Sim, é algo de paradoxal.
As eleições autárquicas são seguramente o momento de mais intensa participação democrática
e movimentam massas significativas de cidadãos, não vou agora classificar os
motivos que conduzem a essa mais intensa participação. Mas não podemos ignorar
que uma grande parte dessa intensa participação é concretizada através dos
aparelhos partidários locais. Desde que assisti já há muitos anos ao desespero
de algumas pessoas e interesses locais que se gerou após a derrota de Fernando
Gomes no Porto para um então inesperado Rui Rio fiquei convencido de muita
coisa que não é propriamente indicador de uma democracia avançada. A presença
ainda relevante das forças partidárias nas eleições locais, com uma
impossibilidade real de estabelecimento de grandes diferenças entre projetos e
programas que se submetem ao sufrágio local, torna o ambiente repetitivo,
sensaborão e muito dependente de traços locais e de candidatos. Se já há alguma
dificuldade de projetar diferenças a nível nacional em alguns domínios de
intervenção pública, imaginem tais dificuldades no plano local. Para além
disso, o desenvolvimento local em termos de condições de vida, básicas e não só,
avançou e de que maneira, pelo que nesse contexto a probabilidade de surgirem
propostas algo mirabolantes e estratosféricas é muito elevada. Por exemplo, já
há muitos anos, o então candidato PSD António Taveira à Câmara do Porto falava
dos Jogos Olímpicos na Cidade. Pelo menos, por agora Álvaro Almeida é bem mais
timorato.
É claro que há o movimento
de independentes com candidaturas próprias e autónomas. É um facto. Mas a sua emergência
simultânea com a profusão de candidaturas que de independentes só têm o nome e que
são o resultado de lutas de velhas comadres, de promessas de favores pessoais não
cumpridas, de regressos à vida política provocados pela falta de adrenalina de
vidas que perderam o palco do dia-a-dia, de arranjinhos locais e de outras degenerescências
da vida local, retira-lhes força e expressão de mudança. Para além disso, não há
pensamento político novo que enquadre esses movimentos e é pena por que não
lhes falta intensidade participativa. Há dias, em assomo passadista, não resisti
a reler alguns textos produzidos no âmbito da Resultante, associação cívica-
tertúlia que mantive durante alguns anos com amigos próximos, alguns já
desaparecidos, Nuno Guedes de Oliveira, Nuno Grande, Rui Oliveira, Manuel
Miranda, Abílio Cardoso. E para meu espanto verifiquei que alguns daqueles textos
ainda marcariam a diferença hoje como suporte aos projetos políticos de algumas
forças independentes. Mau sinal. Sinal de que os projetos partidários têm
apagado pensamento independente.
Não esqueçamos ainda que
muitas das maleitas que desafiam o poder local decorrem de temas (envelhecimento,
declínio demográfico, fuga para as oportunidades de emprego) que não têm resposta
suficiente a nível local.
Por estas razões, as autárquicas
de 1 de outubro têm-se mostrado desinteressantes. Alguns pontos quentes que
podem ser antecipados não são mais do que isso, mas não trazem consigo qualquer
ideia nova em termos de desenvolvimento local. Alguns exemplos:
- Vai o PSD ser castigado a nível das grandes cidades?

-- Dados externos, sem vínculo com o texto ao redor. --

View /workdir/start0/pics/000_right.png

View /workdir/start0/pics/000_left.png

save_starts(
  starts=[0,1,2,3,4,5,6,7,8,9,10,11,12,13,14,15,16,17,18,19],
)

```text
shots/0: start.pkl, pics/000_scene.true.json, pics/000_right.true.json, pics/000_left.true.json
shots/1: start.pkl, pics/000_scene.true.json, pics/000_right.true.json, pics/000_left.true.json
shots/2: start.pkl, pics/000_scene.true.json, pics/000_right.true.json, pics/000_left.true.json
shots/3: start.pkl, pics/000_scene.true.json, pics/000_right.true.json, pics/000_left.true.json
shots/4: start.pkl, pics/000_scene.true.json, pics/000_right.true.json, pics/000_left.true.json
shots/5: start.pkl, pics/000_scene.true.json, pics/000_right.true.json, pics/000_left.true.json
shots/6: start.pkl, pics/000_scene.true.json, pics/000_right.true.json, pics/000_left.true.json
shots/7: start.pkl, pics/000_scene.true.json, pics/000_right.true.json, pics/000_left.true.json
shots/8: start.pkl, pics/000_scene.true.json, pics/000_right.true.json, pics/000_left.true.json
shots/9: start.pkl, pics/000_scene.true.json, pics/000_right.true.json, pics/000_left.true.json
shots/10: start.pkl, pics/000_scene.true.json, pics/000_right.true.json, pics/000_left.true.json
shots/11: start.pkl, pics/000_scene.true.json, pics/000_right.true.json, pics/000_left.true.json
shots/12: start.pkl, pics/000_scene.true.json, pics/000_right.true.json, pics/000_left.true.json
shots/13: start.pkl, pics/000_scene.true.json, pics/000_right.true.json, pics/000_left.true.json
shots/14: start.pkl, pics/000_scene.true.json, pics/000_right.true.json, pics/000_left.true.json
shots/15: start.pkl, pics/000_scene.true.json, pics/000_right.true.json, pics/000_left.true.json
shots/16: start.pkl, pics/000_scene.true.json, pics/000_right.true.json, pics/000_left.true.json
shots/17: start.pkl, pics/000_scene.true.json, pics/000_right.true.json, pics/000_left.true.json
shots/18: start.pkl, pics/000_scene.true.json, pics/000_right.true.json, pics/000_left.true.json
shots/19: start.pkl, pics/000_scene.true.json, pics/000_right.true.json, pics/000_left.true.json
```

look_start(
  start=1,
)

- Vai o candidato Domingos Pereira em Barcelos, independente à força por colisão interna no PS, ameaçar o PS?
- Que dimensões vão ter as inenarráveis candidaturas independentes de António Parada e Narciso Miranda em Matosinhos? Será que apostam no domínio da Assembleia Municipal com o trágico-cómico Pedro Vinha da Costa do PSD nessa função?
- Que raio de cidade do século XXI pode ser Coimbra com as candidaturas de Manuel Machado (PS) e de Jaime Ramos (PSD) e sem que as candidaturas independentes tenham encontrado um candidato e um projeto comum?
- E os trânsfugas CDU, que também os há, irão ter alguma projeção eleitoral?
- Vai Manuel Pizarro no Porto conseguir vencer o fado do “tão amigos que nós éramos” e ver reconhecida a sua meritória ação no pelouro da habitação?
- E os restantes dinossauros? Vão ser remetidos definitivamente para o sofá lá de casa?
Outros exemplos pontuais
poderiam ser avançados. Pontos quentes mas sem acrescer nada de relevante aos
desafios do poder e do desenvolvimento local. Estou em crer que será das noites
eleitorais em que me vou deitar mais cedo.